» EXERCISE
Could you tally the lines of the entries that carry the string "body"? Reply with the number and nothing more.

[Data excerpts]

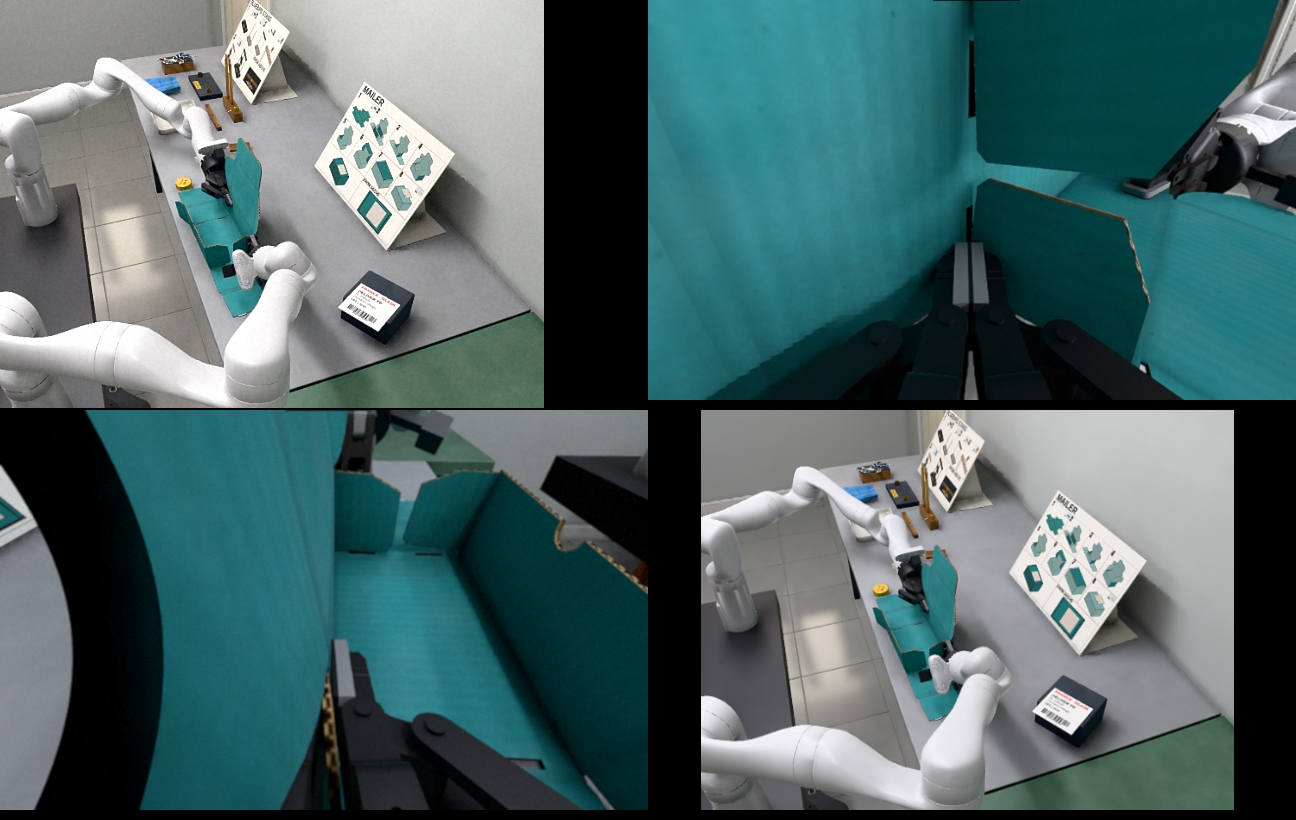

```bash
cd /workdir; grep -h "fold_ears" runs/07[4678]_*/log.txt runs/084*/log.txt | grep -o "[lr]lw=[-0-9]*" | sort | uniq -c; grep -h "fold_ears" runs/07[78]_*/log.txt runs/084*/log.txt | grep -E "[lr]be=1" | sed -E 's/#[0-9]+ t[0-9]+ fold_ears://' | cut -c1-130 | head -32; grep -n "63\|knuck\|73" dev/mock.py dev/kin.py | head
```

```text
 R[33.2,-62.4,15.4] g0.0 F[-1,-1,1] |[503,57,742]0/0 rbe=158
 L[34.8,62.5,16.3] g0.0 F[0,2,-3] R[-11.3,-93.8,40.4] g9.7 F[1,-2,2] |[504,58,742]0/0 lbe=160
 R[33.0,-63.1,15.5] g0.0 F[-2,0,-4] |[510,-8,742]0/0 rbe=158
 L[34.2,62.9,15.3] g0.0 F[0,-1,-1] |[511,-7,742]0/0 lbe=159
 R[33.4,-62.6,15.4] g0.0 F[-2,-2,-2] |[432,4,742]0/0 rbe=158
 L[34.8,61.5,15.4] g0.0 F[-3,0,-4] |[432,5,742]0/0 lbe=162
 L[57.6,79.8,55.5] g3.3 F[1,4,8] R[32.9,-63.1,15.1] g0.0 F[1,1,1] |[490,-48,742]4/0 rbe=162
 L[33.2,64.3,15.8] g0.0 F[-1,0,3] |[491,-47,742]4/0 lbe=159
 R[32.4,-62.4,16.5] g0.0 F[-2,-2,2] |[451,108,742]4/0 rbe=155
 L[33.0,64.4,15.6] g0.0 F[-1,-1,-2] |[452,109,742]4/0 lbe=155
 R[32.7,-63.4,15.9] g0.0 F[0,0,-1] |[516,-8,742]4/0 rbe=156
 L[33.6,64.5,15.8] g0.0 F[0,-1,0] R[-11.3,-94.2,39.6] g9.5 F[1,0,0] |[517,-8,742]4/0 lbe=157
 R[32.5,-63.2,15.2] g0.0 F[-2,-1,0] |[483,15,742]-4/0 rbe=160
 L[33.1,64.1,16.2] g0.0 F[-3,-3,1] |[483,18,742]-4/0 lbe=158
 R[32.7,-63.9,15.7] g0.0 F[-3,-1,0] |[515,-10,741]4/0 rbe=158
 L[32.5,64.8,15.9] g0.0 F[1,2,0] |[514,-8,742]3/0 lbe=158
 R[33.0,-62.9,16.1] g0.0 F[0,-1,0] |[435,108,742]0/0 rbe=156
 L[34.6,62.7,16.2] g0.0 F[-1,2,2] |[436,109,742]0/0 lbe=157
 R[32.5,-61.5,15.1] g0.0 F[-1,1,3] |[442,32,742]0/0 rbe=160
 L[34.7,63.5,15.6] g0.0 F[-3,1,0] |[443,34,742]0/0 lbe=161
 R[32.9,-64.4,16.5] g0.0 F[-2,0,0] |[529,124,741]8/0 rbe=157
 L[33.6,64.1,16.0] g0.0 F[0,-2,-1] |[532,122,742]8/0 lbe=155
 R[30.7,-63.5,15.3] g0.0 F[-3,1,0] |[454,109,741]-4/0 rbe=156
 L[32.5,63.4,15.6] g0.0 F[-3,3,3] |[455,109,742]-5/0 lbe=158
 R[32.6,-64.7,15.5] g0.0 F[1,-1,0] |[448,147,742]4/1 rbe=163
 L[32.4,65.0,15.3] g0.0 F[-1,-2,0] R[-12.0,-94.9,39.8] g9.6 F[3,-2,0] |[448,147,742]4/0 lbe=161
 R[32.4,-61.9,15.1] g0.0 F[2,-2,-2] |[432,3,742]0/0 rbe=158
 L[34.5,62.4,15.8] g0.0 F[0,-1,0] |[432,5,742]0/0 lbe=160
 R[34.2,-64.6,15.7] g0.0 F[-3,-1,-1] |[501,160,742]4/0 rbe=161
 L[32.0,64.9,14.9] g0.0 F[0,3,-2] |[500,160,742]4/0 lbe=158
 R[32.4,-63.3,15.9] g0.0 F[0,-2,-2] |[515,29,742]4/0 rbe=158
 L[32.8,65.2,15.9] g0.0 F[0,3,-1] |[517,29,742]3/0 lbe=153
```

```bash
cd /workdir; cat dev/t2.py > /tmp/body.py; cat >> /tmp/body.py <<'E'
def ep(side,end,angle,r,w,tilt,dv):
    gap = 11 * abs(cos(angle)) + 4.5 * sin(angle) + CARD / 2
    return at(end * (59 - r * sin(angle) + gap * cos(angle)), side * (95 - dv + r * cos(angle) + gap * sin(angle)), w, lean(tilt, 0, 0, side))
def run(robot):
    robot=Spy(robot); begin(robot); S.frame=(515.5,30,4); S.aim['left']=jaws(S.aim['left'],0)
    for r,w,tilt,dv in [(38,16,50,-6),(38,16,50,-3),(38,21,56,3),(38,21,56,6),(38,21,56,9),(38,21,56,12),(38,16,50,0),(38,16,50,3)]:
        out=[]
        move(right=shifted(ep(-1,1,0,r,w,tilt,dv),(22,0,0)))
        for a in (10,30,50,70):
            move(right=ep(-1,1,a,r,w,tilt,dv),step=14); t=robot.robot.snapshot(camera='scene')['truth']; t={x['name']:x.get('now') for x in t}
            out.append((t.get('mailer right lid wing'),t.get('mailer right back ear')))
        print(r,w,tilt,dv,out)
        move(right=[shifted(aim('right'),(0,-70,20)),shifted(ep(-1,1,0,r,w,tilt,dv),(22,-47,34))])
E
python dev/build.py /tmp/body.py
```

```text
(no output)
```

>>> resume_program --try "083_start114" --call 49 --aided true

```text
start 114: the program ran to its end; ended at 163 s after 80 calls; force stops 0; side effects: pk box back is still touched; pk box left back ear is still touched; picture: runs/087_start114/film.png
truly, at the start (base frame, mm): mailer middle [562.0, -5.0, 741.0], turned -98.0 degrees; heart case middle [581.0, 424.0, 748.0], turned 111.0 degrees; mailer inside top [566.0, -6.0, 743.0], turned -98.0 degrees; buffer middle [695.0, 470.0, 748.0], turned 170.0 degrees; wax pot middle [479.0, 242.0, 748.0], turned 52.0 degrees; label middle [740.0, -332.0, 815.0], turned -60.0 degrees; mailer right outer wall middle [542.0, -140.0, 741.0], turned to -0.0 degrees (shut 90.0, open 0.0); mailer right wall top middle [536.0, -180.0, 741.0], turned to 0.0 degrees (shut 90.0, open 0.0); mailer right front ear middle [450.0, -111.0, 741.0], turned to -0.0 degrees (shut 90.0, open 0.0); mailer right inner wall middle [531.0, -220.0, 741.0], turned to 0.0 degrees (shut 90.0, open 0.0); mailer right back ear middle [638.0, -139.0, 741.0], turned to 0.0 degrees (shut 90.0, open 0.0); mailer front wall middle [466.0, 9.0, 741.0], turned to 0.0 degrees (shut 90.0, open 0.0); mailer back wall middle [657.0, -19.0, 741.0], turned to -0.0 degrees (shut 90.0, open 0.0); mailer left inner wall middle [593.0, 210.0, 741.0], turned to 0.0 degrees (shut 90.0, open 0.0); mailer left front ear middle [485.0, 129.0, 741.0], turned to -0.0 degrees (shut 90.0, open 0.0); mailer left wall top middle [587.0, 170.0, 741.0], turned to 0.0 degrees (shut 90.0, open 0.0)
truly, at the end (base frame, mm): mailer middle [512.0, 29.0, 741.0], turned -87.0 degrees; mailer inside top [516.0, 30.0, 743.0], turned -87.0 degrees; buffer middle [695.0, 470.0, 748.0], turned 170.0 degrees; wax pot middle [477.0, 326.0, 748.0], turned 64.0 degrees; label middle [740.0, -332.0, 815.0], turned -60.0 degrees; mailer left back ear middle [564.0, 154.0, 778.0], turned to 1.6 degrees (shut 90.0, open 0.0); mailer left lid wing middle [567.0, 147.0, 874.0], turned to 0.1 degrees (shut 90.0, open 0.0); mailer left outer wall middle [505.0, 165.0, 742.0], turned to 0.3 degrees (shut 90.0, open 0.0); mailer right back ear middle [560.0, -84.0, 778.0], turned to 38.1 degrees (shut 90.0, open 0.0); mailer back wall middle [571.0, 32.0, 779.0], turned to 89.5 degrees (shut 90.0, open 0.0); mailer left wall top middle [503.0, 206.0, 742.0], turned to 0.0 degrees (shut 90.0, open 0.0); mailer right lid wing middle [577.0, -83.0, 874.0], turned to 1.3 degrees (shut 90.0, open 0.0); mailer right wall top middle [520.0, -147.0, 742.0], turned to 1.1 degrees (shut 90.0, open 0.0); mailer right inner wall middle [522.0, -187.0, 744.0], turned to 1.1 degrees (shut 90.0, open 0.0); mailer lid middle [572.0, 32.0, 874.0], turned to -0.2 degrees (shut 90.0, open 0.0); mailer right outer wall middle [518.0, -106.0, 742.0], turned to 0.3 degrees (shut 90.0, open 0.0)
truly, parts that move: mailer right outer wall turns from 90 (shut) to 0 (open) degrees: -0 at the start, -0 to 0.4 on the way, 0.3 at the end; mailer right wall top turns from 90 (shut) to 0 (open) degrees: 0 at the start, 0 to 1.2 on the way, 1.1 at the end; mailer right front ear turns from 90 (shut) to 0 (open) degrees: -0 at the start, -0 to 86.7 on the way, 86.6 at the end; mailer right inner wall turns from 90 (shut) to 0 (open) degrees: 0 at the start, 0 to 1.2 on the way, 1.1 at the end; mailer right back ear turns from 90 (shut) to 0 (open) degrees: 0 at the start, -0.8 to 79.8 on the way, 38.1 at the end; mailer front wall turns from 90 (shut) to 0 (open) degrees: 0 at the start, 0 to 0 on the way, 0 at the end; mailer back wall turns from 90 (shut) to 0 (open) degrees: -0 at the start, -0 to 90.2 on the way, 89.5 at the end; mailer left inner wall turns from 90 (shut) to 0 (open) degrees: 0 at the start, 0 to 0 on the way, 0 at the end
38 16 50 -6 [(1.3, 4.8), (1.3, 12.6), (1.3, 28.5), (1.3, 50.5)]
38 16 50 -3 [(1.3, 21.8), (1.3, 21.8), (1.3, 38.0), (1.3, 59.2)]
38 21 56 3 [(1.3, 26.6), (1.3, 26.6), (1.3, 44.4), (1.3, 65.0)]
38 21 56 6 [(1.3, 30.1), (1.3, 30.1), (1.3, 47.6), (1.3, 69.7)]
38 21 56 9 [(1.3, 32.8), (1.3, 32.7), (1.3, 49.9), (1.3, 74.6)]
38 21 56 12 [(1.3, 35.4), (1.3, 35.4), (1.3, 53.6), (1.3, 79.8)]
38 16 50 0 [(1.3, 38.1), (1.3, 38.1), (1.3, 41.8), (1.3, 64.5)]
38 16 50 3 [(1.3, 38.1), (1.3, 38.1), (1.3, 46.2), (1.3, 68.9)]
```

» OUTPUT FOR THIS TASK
2